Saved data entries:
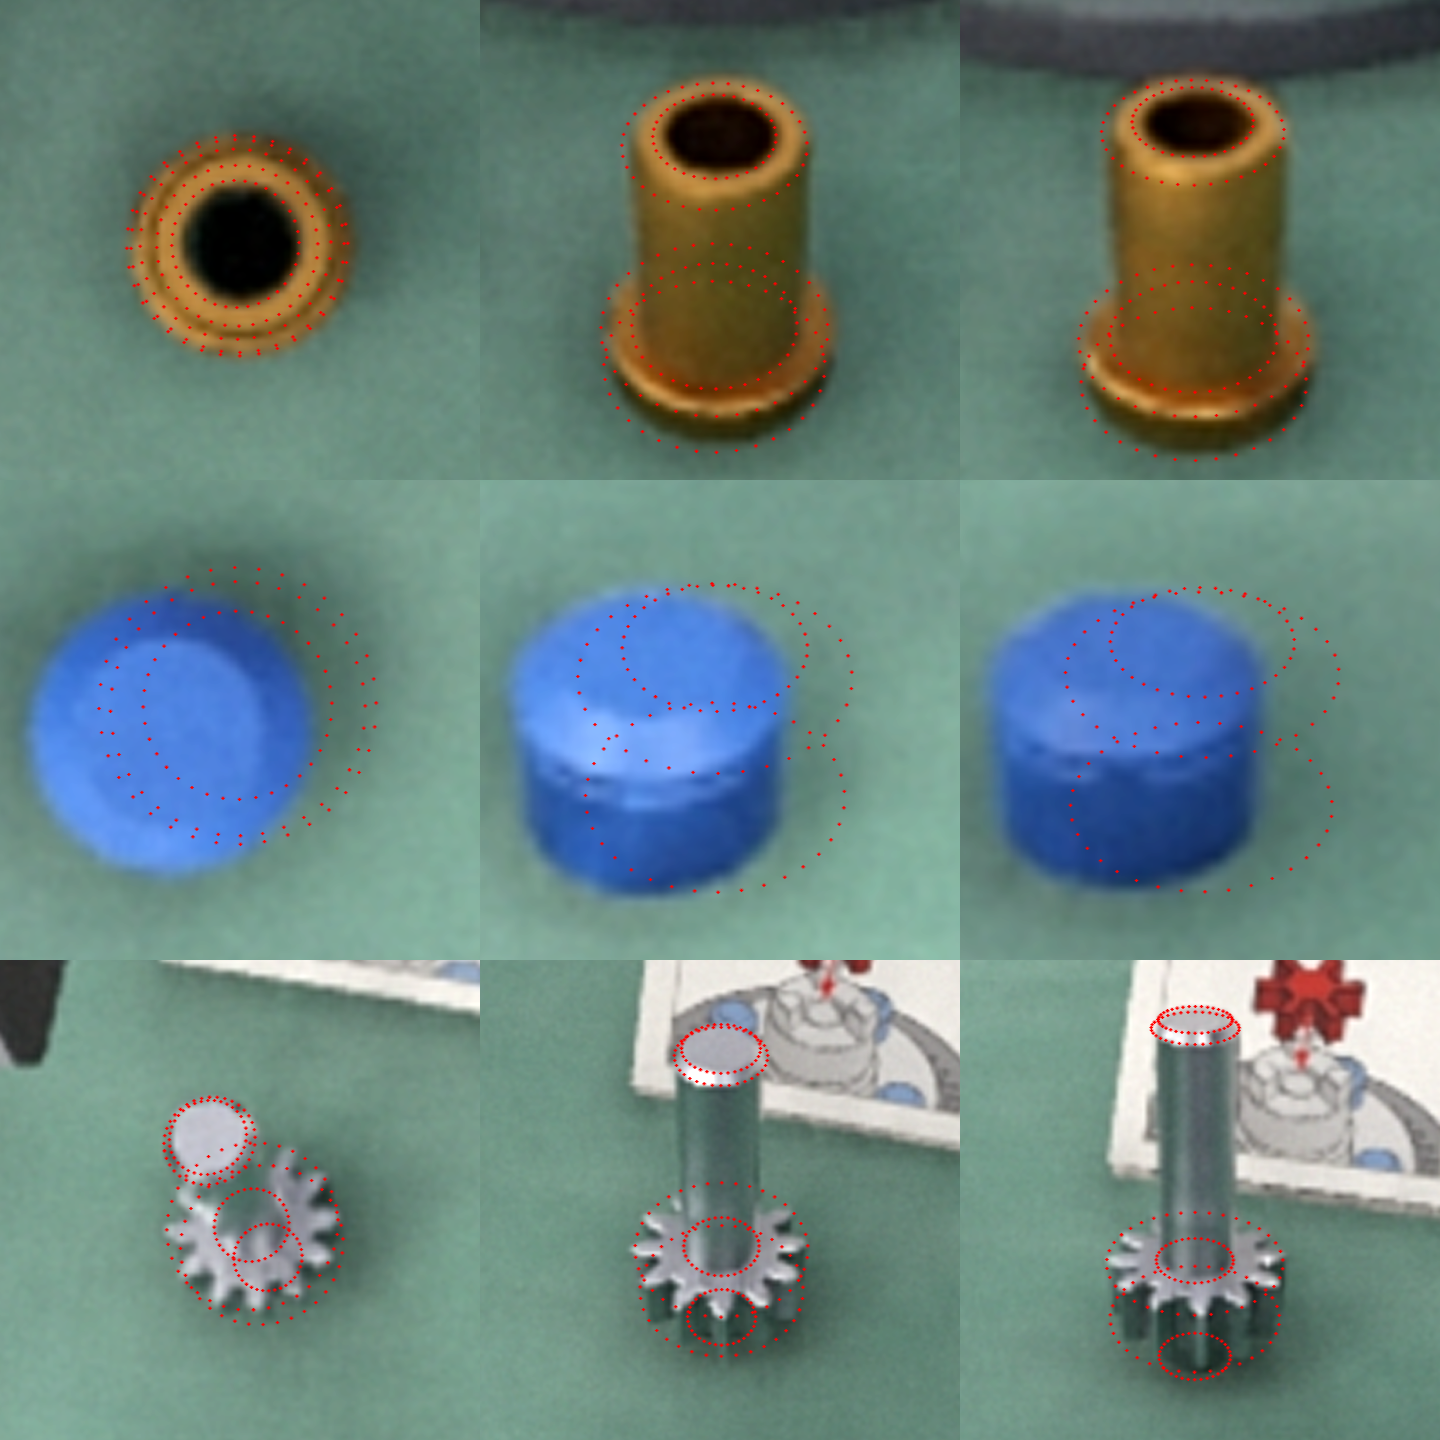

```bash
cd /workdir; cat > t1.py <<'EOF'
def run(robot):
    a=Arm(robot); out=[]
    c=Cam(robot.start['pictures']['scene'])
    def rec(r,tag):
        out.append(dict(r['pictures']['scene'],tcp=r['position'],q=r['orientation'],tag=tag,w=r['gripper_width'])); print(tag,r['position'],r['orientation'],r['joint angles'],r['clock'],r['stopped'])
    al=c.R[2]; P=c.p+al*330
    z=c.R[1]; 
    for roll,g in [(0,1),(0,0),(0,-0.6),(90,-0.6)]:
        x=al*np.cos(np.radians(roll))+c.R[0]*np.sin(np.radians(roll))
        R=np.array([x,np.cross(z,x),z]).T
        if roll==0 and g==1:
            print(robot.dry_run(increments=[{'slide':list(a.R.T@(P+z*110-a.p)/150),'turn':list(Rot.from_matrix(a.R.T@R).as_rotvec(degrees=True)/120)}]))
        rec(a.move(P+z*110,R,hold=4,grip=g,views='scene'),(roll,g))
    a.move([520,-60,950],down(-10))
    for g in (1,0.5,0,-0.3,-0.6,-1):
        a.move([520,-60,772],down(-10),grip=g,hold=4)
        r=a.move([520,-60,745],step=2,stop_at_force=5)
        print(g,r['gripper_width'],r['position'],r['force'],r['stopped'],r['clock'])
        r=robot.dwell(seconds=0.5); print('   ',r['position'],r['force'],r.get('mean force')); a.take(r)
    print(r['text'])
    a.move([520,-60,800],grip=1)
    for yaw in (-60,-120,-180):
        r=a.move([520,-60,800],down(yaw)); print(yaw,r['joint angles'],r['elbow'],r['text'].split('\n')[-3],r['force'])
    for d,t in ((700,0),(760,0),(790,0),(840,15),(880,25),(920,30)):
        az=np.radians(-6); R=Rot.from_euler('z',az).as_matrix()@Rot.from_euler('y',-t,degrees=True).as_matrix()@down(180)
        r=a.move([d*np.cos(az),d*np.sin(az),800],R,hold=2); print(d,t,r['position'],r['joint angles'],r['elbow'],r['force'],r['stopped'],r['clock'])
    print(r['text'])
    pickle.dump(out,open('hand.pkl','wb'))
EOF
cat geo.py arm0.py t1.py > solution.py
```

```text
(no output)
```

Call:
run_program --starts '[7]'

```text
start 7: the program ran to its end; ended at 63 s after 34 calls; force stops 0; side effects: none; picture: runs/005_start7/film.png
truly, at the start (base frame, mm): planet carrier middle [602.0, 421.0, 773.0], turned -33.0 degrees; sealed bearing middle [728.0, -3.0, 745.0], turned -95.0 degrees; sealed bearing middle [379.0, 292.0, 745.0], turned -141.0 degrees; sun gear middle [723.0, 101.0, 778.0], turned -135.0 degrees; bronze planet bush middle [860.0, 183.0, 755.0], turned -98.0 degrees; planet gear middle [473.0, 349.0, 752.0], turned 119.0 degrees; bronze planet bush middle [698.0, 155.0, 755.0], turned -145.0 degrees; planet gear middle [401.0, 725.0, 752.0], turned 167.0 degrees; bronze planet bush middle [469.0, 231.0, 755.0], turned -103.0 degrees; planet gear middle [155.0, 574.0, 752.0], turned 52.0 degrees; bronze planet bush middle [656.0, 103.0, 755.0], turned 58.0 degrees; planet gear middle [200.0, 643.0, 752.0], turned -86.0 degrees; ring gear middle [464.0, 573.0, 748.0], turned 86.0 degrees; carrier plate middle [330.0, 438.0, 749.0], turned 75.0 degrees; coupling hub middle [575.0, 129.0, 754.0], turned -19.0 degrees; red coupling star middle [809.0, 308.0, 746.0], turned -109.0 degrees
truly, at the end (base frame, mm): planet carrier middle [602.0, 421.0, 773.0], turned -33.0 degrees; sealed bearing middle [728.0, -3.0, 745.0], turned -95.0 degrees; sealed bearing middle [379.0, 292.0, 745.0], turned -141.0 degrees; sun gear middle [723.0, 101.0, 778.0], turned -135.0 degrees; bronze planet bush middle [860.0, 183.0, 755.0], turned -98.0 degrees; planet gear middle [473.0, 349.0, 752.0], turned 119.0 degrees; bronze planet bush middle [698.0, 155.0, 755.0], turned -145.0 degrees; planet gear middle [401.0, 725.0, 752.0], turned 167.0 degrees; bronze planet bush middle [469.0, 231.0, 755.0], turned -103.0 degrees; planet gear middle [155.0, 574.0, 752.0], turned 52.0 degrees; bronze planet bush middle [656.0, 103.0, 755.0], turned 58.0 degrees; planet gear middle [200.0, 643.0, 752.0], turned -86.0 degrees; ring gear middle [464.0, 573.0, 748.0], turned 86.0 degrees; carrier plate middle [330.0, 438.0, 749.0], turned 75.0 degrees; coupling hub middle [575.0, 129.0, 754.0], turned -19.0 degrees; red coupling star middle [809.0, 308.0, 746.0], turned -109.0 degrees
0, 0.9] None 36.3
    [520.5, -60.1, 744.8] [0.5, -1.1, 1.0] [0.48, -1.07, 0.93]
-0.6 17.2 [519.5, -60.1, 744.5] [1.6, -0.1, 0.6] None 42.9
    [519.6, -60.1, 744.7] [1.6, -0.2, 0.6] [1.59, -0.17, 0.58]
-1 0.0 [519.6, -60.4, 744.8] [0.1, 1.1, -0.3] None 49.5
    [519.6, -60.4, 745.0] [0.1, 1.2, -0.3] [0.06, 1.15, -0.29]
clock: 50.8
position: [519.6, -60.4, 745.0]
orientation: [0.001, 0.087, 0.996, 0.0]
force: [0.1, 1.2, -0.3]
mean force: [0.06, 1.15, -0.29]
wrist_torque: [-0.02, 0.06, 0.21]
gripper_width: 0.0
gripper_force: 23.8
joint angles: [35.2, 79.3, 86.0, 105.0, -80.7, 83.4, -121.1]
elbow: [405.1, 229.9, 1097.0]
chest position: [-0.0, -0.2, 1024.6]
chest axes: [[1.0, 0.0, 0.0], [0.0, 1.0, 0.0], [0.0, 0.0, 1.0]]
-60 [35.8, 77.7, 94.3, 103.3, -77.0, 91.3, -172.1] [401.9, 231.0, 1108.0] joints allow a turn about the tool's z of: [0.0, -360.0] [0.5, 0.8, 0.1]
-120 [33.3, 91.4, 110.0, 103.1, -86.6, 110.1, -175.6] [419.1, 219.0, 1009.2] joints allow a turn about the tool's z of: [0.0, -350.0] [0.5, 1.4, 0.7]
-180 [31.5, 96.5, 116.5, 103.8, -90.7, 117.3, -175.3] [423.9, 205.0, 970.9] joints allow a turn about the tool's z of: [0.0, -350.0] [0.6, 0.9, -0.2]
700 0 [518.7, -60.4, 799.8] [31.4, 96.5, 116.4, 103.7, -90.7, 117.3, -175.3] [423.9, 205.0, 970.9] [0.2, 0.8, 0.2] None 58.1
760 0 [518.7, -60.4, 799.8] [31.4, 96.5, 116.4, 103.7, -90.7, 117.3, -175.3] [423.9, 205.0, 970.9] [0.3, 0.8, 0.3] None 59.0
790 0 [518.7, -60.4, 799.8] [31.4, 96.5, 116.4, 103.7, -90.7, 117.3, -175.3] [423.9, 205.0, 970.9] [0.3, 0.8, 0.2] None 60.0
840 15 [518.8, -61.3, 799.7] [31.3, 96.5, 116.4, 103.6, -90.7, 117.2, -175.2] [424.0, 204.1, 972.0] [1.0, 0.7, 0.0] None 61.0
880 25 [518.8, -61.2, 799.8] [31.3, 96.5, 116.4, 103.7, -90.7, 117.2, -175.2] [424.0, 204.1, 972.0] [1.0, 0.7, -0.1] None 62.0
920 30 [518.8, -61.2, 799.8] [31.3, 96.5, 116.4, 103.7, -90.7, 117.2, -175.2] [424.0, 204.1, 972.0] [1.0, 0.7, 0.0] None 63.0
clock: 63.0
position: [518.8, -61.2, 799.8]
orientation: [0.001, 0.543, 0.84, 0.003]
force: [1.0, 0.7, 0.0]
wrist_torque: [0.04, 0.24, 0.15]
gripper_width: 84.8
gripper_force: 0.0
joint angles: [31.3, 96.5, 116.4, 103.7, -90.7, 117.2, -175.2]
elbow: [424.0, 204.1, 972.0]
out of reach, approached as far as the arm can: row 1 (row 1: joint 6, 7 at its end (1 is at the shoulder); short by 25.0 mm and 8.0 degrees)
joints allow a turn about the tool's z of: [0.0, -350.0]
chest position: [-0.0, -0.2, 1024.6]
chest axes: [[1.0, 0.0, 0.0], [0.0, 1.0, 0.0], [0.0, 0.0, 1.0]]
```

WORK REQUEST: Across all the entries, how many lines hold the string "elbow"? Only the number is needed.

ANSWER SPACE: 4